- Sarangwal Location in Punjab, India Sarangwal Sarangwal (India)
- Coordinates: 31°04′35″N 75°17′41″E﻿ / ﻿31.076313°N 75.2947202°E
- Country: India
- State: Punjab
- District: Jalandhar
- Tehsil: Shahkot

Government
- • Type: Panchayat raj
- • Body: Gram panchayat
- Elevation: 240 m (790 ft)

Population (2011)
- • Total: 789
- Sex ratio 414/375 ♂/♀

Languages
- • Official: Punjabi
- Time zone: UTC+5:30 (IST)
- ISO 3166 code: IN-PB
- Vehicle registration: PB- 08
- Website: jalandhar.nic.in

= Sarangwal =

Sarangwal is a village in Shahkot in Jalandhar district of Punjab State, India. It is located 3.5 km from Shahkot, 21.5 km from Nakodar, 45 km from district headquarter Jalandhar and 176 km from state capital Chandigarh. The village is administrated by a sarpanch who is an elected representative of village as per Panchayati raj (India).

== Demography ==
As of 2011, Qadian has a total number of 167 houses and a population of 789 of which include 414 are males while 375 are females according to the report published by Census India in 2011. The literacy rate of the village is 74.82%, lower than state average of 75.84%. The population of children under the age of 6 years is 82 which is 10.39% of total population of the village, and child sex ratio is approximately 952 higher than state average of 846.

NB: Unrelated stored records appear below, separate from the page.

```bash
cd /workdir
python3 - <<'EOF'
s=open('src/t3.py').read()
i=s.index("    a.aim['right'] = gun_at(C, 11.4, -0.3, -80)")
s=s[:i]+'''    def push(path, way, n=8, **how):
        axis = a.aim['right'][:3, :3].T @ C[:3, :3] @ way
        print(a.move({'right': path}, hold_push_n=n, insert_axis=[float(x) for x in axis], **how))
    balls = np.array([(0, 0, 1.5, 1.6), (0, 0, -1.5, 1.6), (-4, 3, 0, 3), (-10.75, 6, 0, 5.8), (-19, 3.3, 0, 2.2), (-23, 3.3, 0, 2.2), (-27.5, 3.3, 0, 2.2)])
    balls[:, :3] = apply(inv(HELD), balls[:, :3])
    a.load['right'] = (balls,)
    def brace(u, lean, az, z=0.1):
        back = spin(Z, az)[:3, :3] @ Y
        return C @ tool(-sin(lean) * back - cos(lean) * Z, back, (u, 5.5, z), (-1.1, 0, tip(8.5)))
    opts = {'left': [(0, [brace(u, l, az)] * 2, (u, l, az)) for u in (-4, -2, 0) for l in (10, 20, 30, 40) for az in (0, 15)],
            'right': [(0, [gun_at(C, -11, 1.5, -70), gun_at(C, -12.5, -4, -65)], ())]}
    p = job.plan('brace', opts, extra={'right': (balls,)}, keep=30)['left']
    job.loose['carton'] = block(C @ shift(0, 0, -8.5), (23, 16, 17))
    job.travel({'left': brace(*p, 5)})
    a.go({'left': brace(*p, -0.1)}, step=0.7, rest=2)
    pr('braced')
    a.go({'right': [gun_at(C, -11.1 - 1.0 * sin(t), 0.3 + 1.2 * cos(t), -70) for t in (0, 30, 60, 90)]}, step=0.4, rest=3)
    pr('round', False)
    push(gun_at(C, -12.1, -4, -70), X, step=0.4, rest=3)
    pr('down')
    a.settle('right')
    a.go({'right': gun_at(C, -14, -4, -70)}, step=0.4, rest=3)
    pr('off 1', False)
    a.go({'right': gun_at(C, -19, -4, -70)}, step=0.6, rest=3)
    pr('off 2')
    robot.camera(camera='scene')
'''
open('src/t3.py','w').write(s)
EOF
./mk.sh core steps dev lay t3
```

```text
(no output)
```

Most of the people are from Schedule Caste which constitutes 65.27% of total population in the village. The town does not have any Schedule Tribe population so far.

As per census 2011, 325 people were engaged in work activities out of the total population of the village which includes 264 males and 61 females. According to census survey report 2011, 77.23% workers describe their work as main work and 22.77% workers are involved in marginal activity providing livelihood for less than 6 months.

== Transport ==
Shahkot Malisian station is the nearest train station. The village is 82 km away from domestic airport in Ludhiana and the nearest international airport is located in Chandigarh also Sri Guru Ram Dass Jee International Airport is the second nearest airport which is 115 km away in Amritsar.